6th Workshop on Recent Advances in Intrusion Tolerance and reSilience

WRAITS 2012

In conjunction with The 42nd IEEE/IFIP International Conference on Dependable Systems and Networks - DSN 2012

June 25, 2012

Boston, MA, USA

http://www.csr.city.ac.uk/people/ilir.gashi/WRAITS2012/

PRELIMINARY PROGRAM

8:30-10:00 - Session 1: Security of service-oriented systems

 

-         Introduction to the workshop

Ilir Gashi and Pat Kreidl

CSR, City University London, UK and University of North Florida, FL, USA

 

-         Avoiding Common Security Flaws in Composed Service-Oriented Systems

Michael Atighetchi, Partha Pal, Joseph Loyall and Asher Sinclair

Raytheon BBN Technologies, Cambridge, MA, USA and US Air Force Research Laboratory, Rome, NY, USA

 

-         Improving Resilience of SOA Services along Space-Time Dimensions

Quyen L. Nguyen and Arun Sood

International Cyber Center and Department of Computer Science, George Mason University, VA, USA

 

10:30-12:00 - Session 2: Invited talk

 

-         People-Oriented Cyber Security

Greg Frazier

Apogee Research, LLC, USA

 

Abstract: With the introduction of DEP and ASLR, the degree of difficulty in finding network-accessible zero-day attacks has increased dramatically. Linux versions 2.6 and higher are significantly more robust to attack than was 2.4, and Windows 7 is comparably more robust than was XP. That said, we continue to see computer systems being widely compromised. The reasons for this are many, but this talk will focus on the user as the critical vulnerability and the complexity and opacity of computer systems as contributing factors.

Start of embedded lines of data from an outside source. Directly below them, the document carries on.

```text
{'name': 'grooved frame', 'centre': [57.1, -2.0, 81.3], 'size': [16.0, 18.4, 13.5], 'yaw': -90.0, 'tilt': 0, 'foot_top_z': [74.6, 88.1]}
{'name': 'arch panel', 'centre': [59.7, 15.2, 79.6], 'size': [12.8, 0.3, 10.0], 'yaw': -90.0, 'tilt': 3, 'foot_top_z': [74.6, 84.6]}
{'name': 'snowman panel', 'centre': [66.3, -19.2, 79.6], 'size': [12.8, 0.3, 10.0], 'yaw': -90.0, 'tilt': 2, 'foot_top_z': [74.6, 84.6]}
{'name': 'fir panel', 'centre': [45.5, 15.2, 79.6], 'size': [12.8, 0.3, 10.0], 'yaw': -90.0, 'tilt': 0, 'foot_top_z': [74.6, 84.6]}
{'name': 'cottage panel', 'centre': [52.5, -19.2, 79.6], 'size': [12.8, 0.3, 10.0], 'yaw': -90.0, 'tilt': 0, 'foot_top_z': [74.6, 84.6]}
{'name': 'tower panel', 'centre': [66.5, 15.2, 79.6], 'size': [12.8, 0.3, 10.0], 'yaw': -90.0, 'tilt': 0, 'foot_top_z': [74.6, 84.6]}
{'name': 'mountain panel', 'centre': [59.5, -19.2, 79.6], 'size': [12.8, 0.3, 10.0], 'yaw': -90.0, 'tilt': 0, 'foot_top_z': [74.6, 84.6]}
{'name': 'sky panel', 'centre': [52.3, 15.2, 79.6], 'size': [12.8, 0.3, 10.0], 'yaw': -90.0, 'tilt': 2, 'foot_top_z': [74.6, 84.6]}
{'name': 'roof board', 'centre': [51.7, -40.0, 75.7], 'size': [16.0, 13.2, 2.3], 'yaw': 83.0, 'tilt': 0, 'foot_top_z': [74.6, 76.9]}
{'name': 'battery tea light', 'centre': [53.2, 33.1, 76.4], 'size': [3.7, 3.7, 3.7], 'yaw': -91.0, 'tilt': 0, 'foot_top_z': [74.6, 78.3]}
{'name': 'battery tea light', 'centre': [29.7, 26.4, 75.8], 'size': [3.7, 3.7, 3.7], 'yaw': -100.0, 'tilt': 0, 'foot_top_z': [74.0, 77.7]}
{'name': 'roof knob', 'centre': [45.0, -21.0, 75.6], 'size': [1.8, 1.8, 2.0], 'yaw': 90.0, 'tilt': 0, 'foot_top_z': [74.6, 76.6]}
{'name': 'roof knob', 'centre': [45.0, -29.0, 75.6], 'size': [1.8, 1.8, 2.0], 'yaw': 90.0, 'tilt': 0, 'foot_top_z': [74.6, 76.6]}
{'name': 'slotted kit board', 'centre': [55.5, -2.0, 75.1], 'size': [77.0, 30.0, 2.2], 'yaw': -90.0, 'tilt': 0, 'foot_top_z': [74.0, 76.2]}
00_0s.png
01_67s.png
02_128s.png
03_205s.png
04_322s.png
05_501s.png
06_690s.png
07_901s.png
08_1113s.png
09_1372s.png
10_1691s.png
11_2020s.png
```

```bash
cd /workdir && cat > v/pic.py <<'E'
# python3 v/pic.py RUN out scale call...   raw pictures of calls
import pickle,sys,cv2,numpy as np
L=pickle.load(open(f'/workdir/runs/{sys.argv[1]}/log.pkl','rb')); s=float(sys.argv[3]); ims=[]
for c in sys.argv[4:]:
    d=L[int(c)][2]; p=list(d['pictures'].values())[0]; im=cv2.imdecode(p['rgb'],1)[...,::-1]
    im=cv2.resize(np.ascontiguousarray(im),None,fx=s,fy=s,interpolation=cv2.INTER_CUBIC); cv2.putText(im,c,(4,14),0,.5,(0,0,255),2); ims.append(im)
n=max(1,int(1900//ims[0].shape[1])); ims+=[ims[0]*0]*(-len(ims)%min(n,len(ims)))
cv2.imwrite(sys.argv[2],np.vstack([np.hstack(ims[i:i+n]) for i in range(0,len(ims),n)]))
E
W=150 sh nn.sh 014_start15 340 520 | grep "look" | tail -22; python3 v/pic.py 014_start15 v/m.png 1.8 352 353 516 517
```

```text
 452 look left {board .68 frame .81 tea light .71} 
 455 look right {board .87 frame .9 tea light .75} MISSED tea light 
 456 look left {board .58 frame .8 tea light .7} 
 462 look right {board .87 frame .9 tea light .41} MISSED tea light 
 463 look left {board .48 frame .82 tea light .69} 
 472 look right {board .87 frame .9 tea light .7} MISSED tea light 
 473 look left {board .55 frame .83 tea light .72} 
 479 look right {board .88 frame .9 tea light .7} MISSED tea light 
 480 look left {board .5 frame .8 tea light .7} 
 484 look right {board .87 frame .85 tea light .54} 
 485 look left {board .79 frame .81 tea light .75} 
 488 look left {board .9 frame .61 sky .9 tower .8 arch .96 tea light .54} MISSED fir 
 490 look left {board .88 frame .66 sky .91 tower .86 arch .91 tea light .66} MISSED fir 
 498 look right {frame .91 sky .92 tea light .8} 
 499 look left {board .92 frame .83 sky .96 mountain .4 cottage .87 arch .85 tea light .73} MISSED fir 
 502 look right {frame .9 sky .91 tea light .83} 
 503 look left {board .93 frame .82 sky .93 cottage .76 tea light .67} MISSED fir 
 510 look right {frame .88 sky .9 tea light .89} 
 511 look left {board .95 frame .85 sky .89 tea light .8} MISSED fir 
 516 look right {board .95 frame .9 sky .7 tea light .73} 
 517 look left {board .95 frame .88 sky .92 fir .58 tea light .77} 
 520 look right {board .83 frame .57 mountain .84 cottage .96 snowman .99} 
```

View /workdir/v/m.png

I will discuss economic drivers for security (and lack thereof), point out some foibles in current enterprise, Internet and handheld device architectures, and present some problems that should be amenable to analysis. Finally, I will propose some research directions which facilitate including the human as a critical element of the system architecture.

 

Bio: Dr. Frazier is the CSO of Apogee Research, LLC, a small company providing cyber research to Department of Defense and intelligence community customers. He recently left BAE Systems (before acquisition, ALPHATECH), where he was a Research Fellow and Chief Scientist for cyber-oriented research. He is or has been Principal Investigator on research projects covering a variety of computer security topics, including routing protocols that encourage trustworthy network behavior; automated specification elicitation for Trojan horse detection in Android apps; automated reverse engineering techniques; game-theoretic analysis of cyber conflict; and anomaly-based intrusion detection systems. In 2009, Dr. Frazier served on the Avionics, Software, and Cybersecurity Subcommittee of the NASA Advisory Council to the Information Technology Infrastructure Committee, advising on the susceptibility and available countermeasures to cyber attack against both space-based and ground-based systems. He received his SB in Computer Science and Engineering from MIT in 1986 and his PhD in Computer Science from UCLA in 1995.

 

13:30-15:00 - Session 3: Security Assessment

 

-         A Model for Security Analysis of Smart Meters

Farid Molazem Tabrizi and Karthik Pattabiraman

ECE Department University of British Columbia, Vancouver, Canada

 

-         On Limitations of Using Cloud Storage for Data Replication

Christian Cachin, Birgit Junker and Alessandro Sorniotti

IBM Research - Zurich, Switzerland and Open Systems AG, Zurich, Switzerland

 

-         Towards Incorporating Human Intelligence into Online Security Solutions

Saman Zonouz, Robin Berthier and Negin Arhami

University of Miami, FL, USA and University of Illinois, IL, USA

 

 

15:30-17:00 - Session 4: Keynote talk

 

-         Title to be confirmed

Engin Kirda

Northeastern University, Boston, MA, USA

 

OVERVIEW

The 6th edition of the Workshop on Recent Advances on Intrusion Tolerance and reSilince aims to continue the collaborative discourse on the challenges of building intrusion-tolerant systems alongside innovative ideas to address them. As a technical area, Intrusion Tolerance (IT) lies at the intersection of Fault Tolerance and Computer Security. As a practical discipline, it brings in additional topics ranging from software engineering, adaptive system development to reasoning, coordination and control of distributed resources and mechanisms, as well as validation and evaluation of security and survivability claims. Other descriptions used for similar themed research include resilience, survivability, trustworthy systems, byzantine fault tolerance, and autonomic self-healing systems.

 

Intrusion Tolerance (IT) starts with the premise that software-based components will always contain bugs and misconfigurations that can be discovered, exposed and enabled by the increasingly new ways in which distributed and networked computer systems are being created today. IT acknowledges that it is impossible to detect and prevent all intrusions and attacks. Intrusion tolerant systems therefore must have the means to continue to operate correctly despite attacks and intrusions, still denying the resident attacker/intruder the success they seek. For instance, an intrusion tolerant system under an attack intended to compromise system resources may actively transition non-essential services to a degraded mode in order to sustain critical services and trigger alternative recovery mechanisms. The workshop aims to provide a forum for researchers and practitioners to present designs, algorithms and architectures for intrusion tolerance, to discuss new security mechanisms or novel use of existing mechanisms, and to identify open problems or domain-specific considerations in need of further research.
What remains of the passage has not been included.